Regulator issues clarification amid WhatsApp payment panic in India

WhatApp began rolling out its new payments feature in India last week; dubbed WhatsApp Pay, the feature is built atop of India’s Unified Payments Interface (UPI), which is designed, maintained, and regulated by the National Payments Corporation of India (NPCI).

UPI is an API that allows users to assign an email-like ID to their bank account, which then can be shared to send or receive money. The NPCI has provided dozens of companies with access to this API, allowing them to create their unique apps and interfaces – but, the regulator is also cautious enough to ensure interoperability among them; apps must implement certain features if they wish to use the API.

"Pay using UPI ID" buried in the Android app"s settings.

This approach allows for competition among private companies – each company must innovate with its interface and design, and has the freedom to bring about new features – but also ensures that the UPI infrastructure is not abused for private gain.

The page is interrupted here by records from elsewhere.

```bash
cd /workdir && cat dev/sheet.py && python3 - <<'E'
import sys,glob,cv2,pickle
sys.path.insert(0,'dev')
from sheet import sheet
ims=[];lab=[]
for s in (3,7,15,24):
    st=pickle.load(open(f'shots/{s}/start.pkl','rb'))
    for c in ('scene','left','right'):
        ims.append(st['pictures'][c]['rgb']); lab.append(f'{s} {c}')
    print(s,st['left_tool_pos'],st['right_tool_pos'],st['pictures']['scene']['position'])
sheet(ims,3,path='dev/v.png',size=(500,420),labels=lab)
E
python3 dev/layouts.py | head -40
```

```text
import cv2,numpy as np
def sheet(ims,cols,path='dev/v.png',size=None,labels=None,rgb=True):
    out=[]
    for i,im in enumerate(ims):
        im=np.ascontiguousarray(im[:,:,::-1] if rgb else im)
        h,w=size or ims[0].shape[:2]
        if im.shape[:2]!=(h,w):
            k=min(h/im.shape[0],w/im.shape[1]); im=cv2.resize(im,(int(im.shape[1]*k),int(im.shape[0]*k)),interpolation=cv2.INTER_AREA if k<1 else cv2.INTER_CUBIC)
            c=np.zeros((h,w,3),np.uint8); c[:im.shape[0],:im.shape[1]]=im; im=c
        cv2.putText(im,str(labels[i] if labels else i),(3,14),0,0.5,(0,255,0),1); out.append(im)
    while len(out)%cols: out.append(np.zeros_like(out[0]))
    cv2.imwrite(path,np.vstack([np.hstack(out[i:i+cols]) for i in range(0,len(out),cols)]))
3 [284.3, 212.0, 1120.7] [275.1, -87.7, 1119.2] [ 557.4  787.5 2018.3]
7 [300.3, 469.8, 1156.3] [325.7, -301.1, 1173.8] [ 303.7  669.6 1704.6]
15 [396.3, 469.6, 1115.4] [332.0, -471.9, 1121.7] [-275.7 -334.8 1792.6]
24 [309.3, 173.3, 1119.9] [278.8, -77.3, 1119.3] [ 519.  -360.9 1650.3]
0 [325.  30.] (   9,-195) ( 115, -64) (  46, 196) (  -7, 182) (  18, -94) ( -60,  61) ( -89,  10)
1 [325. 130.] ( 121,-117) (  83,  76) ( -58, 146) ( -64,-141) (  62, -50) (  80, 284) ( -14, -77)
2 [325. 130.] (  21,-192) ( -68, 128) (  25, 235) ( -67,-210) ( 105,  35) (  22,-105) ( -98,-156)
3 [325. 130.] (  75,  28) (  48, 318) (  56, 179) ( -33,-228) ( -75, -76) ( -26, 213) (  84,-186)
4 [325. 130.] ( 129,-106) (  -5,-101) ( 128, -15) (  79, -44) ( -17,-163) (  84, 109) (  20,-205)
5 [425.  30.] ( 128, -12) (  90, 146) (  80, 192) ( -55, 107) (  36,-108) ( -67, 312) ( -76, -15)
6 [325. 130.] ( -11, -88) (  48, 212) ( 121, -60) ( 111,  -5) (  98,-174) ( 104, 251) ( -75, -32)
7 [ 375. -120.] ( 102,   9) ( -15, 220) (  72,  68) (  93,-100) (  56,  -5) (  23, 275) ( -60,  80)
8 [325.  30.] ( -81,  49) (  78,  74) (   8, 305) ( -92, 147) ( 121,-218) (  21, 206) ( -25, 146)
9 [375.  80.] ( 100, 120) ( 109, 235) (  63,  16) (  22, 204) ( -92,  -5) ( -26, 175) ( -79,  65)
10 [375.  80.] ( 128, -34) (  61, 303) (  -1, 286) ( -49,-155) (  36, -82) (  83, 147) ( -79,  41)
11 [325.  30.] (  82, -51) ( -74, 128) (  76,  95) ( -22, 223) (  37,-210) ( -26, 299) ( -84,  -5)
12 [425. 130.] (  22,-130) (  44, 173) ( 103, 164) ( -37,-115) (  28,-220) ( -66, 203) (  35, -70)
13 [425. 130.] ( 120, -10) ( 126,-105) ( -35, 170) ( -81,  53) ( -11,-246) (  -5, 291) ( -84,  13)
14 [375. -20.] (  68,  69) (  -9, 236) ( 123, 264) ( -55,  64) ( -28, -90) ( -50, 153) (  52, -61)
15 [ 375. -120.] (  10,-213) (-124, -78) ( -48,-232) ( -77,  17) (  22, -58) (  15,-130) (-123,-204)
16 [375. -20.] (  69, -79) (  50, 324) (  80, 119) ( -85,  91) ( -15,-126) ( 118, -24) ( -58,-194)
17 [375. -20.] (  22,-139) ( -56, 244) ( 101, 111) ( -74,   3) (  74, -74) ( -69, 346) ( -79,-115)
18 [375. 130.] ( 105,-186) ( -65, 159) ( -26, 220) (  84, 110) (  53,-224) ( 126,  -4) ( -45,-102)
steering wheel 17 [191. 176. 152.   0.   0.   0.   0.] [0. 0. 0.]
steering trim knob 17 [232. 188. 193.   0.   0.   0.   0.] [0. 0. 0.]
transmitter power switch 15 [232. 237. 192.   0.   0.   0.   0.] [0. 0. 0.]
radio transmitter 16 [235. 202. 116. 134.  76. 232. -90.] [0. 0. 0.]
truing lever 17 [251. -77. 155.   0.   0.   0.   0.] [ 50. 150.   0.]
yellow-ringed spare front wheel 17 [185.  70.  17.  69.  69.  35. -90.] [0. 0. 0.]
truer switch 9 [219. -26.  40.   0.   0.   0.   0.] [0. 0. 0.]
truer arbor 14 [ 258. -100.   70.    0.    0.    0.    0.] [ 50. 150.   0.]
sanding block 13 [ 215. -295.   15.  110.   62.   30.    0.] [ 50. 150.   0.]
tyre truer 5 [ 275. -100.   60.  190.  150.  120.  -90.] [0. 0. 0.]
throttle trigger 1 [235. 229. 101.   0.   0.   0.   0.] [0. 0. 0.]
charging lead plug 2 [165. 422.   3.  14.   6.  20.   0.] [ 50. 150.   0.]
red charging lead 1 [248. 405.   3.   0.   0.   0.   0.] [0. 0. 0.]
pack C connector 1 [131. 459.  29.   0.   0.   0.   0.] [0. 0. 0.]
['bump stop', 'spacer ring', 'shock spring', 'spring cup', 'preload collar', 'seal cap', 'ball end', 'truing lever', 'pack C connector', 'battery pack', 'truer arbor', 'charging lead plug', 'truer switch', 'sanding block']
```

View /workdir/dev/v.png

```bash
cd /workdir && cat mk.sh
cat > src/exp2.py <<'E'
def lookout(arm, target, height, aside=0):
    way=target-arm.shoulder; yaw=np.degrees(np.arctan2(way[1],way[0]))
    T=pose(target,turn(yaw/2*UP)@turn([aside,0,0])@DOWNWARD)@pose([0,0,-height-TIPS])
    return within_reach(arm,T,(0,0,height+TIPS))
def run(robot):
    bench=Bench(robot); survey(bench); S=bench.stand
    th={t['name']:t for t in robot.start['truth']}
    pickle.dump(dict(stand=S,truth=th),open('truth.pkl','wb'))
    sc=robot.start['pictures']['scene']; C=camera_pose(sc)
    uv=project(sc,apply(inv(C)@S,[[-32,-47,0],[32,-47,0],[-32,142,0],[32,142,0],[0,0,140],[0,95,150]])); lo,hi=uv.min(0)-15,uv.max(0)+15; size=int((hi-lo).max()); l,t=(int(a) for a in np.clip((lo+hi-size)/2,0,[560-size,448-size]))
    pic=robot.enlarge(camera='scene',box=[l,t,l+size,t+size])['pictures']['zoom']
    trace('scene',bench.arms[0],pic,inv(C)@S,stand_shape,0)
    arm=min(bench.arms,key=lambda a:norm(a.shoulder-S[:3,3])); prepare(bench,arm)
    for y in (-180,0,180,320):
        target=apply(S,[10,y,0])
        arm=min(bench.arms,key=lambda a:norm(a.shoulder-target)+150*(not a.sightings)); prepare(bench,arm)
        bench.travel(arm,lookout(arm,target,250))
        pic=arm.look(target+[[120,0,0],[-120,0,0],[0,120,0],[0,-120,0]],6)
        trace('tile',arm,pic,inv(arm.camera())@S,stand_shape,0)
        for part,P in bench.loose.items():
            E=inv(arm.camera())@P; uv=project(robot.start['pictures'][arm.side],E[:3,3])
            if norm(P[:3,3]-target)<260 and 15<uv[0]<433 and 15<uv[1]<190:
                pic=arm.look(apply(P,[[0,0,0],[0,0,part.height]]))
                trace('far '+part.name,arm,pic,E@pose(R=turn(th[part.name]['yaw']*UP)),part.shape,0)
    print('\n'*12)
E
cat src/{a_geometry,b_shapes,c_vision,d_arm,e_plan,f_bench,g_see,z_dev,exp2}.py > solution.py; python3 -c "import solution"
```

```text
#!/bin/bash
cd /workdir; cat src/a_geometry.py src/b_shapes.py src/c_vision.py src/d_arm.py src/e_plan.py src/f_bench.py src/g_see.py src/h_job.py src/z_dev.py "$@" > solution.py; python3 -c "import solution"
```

In the case of WhatsApp, however, things turned a bit controversial. Soon after the rollout began, one thing became clear: the company had designed its payment flow in a way that promoted the transfer of money among WhatsApp users, rather than UPI users. As an example, the app generates a randomized UPI ID for the users, rather than allowing them to create their own ID, therefore making it more difficult to share that ID with those not using the messaging service. It’s also worth mentioning that the option to send payment via a UPI ID is non-existent in the iOS app, and buried in the settings section of the Android app.

Paytm founder and chairman Vijay Shekhar Sharma expressed his concerns on Twitter:

After failing to win war against India’s open internet with cheap tricks of free basics, Facebook is again in play.
Killing beautiful open UPI system with its custom close garden implementation.
I am surprised, champions of open @India_Stack , let it happen ! https://t.co/wIsNuF1AiB

— Vijay Shekhar (@vijayshekhar) February 14, 2018

Paytm, who has been trying to bite into WhatsApp’s marketshare, is currently the largest player in India"s heated payments service business, and has ambitious plans for the next few years. In a statement to Quartz, Paytm Senior Vice President Deepak Abbot reiterated the concern:

“We believe India is an open market that welcomes tech and business innovations from across the world. However, WhatsApp’s UPI payments system is a classic case of a large company with dominating distribution abusing an open platform via custom-implementation to gain undue advantage. We believe this model of making an interoperable identifier invisible affects the core principle of UPI payments.”

That said, the concerns expressed by Paytm are not shared by any of its rivals in the Indian payments service business. Mobikwik CEO Bipin Preet Singh, made several tweets dismissing the concerns, albeit without naming Sharma, as did PayU CEO Amrish Rau, and Freecharge founder Kunal Shah.

NPCI, for its part, has issued a statement stating that WhatsApp Pay is rolling out in beta to only a million users at the moment – WhatsApp has over 200 million users in India – and that it has allowed the company to omit certain features during this stage, interoperability being one of them. It"s worth mentioning that in doing so, NPCI has made an unprecedented move, and therefore admitted to giving WhatsApp at least some special treatment. In its statement the NPCI notes that, for a public launch, WhatsApp must rollout with the required feature set:

"Broad principles for interoperability like a) ability to send and receive money through any BHIM UPI ID b) intent and collect call and c) read and generate BHIM / Bharat QR code are required in final BHIM UPI app. BHIM UPI enabled app which fulfils such principles only will be permissible for full scale public launch."

WhatsApp’s intentions will only be clear with time, but seeing that the ability to send money to any UPI ID is deliberately hidden in the Android app doesn’t give much of an assurance. As far as the implementation is concerned, if certain features are buried within menus and are only present in principle, then they are as good as non-existent for most users, yet still meet the regulator’s terms.